``Forbidden'' phonon in the iron chalcogenide series

Recently, we uncovered evidence for the formation of a bond-order wave (BOW) leading to ferro-orbital order at low temperature, acting to stabilize the bicollinear AFM order, in the iron-rich parent compound, Fe$_{1+y}$Te [D. Fobes \textit{et al}., Phys. Rev. Lett. 112, 187202 (2014)]. Investigating the inelastic spectra centered near (100) in Fe$_{1+y}$Te, a signature peak for the BOW formation in the monoclinic phase, we observed an acoustic phonon dispersion in both tetragonal and monoclinic phases.

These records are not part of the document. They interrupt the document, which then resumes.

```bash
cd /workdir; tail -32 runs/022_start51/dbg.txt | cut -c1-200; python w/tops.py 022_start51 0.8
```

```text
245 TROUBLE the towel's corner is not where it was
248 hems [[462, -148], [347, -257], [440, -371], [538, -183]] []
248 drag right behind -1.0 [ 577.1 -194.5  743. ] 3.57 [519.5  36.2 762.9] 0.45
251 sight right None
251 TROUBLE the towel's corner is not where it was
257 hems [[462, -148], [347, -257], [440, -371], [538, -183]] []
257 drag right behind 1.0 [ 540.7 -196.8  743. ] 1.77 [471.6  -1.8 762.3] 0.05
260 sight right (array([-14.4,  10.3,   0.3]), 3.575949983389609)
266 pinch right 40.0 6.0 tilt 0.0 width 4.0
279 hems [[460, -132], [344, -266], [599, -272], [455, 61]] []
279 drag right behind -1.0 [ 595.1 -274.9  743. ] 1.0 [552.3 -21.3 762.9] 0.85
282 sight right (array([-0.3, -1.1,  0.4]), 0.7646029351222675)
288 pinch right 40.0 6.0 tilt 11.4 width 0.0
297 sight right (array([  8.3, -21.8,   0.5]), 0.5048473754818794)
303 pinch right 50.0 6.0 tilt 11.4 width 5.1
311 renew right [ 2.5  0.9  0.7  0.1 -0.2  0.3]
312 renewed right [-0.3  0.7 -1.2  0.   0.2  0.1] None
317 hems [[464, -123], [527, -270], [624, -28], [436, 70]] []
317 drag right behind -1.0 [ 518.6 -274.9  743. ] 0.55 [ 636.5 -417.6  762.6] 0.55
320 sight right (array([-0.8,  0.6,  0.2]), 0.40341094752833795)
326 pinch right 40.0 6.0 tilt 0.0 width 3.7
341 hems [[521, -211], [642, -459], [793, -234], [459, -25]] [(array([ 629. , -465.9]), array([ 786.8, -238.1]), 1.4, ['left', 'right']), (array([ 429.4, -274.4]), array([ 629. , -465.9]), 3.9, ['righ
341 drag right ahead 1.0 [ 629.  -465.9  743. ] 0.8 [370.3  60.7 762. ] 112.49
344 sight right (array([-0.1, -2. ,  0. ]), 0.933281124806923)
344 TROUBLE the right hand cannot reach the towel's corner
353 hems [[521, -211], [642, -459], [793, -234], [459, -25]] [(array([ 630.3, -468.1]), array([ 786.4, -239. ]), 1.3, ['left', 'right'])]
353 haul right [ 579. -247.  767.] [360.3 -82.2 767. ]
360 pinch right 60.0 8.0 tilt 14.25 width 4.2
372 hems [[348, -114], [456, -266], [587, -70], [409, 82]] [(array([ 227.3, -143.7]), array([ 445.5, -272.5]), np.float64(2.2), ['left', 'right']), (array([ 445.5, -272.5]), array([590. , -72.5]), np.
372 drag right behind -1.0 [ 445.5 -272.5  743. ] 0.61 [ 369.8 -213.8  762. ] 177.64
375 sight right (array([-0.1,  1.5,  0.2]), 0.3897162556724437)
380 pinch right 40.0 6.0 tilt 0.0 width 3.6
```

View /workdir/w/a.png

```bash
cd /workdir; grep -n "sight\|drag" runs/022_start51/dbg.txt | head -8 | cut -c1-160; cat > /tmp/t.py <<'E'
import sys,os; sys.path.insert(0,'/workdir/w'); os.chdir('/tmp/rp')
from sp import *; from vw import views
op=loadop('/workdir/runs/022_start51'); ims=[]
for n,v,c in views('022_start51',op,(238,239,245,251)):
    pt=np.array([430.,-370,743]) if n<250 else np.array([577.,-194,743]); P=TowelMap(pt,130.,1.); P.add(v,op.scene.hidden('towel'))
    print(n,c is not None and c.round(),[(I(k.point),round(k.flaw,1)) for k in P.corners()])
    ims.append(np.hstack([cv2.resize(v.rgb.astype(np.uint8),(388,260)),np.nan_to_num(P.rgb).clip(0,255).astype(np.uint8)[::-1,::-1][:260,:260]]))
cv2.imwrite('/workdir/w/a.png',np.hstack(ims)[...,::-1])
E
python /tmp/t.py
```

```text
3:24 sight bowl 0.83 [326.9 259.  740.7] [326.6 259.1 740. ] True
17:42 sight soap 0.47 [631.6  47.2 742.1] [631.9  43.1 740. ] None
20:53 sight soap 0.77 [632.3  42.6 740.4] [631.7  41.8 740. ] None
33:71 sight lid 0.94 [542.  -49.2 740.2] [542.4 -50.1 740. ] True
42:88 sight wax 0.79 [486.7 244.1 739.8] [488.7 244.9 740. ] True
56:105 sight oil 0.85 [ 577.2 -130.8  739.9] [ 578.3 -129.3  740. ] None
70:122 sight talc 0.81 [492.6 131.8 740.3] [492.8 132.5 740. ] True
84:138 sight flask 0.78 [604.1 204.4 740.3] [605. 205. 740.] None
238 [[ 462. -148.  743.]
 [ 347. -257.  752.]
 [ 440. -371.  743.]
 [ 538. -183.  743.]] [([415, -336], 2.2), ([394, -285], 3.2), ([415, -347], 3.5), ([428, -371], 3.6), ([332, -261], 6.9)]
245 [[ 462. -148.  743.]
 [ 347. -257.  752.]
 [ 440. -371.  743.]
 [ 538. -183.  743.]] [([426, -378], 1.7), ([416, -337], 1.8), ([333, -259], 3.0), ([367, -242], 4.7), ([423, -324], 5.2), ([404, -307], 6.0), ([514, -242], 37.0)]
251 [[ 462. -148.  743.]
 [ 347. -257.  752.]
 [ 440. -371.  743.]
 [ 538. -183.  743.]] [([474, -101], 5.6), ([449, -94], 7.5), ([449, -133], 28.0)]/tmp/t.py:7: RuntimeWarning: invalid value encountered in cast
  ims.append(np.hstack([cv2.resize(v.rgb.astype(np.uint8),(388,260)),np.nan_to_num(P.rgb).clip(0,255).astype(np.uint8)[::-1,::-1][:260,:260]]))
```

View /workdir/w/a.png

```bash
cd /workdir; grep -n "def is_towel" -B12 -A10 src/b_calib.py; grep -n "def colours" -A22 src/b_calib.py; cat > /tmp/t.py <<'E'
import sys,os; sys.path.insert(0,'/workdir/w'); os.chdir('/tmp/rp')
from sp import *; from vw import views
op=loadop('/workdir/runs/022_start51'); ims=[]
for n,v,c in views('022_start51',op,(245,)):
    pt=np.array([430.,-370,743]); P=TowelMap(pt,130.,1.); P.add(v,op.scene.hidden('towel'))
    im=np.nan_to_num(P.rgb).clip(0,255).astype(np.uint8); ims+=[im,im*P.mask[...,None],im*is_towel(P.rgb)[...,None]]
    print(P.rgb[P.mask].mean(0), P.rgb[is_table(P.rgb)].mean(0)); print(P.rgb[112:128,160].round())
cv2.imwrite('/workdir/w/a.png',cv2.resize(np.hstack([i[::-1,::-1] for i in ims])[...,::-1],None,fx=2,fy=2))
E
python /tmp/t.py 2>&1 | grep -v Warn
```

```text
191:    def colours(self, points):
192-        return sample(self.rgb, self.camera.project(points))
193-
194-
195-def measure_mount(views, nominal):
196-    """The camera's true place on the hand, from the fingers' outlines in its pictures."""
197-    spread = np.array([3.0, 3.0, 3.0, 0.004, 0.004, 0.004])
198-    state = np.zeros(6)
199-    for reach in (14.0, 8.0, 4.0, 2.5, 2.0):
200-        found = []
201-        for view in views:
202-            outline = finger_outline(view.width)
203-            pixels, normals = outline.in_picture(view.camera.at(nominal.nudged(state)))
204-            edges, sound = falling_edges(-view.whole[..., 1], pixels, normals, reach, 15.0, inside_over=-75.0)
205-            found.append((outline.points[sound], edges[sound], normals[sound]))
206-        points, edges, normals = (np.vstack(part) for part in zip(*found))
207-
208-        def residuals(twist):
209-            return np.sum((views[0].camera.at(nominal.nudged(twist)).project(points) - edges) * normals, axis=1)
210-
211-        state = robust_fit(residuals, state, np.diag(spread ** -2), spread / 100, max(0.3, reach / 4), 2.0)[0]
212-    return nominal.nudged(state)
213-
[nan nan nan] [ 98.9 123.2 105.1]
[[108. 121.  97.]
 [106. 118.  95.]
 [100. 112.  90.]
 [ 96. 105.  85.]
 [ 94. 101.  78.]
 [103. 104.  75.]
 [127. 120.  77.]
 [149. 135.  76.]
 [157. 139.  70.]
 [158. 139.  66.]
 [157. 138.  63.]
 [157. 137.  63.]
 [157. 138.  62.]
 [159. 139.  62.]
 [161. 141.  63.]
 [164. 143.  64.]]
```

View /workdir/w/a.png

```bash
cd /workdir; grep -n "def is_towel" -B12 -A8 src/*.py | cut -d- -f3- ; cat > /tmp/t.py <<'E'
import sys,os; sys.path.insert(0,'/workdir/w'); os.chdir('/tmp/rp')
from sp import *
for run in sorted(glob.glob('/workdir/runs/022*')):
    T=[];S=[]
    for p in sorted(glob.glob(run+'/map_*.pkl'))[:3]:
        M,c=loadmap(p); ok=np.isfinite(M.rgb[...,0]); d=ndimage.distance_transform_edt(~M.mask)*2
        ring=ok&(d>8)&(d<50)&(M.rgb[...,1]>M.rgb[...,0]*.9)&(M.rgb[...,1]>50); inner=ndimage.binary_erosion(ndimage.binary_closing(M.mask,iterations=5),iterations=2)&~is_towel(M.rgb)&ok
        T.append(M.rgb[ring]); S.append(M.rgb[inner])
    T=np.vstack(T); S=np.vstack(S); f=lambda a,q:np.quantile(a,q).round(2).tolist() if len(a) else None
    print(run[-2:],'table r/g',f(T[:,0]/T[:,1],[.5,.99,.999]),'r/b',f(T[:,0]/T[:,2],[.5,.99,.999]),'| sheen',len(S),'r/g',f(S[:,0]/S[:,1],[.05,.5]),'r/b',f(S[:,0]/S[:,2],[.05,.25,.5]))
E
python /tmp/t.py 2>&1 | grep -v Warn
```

While a structural Bragg peak accompanies the mode in the monoclinic phase, in the tetragonal phase Bragg scattering at this \textbf{Q} is forbidden by symmetry, and we observed no elastic peak. This phonon mode was also observed in superconducting FeTe$_{0.6}$Se$_{0.4}$, where structural and magnetic transitions are suppressed. LDA frozen phonon calculations suggested that this mode could result from a spin imbalance between neighboring Fe atoms, but polarized neutron measurements revealed no additional magnetic scattering. We propose that this ``forbidden'' phonon mode may originate from dynamically broken symmetry, perhaps related to the strong dynamic spin correlations in these materials.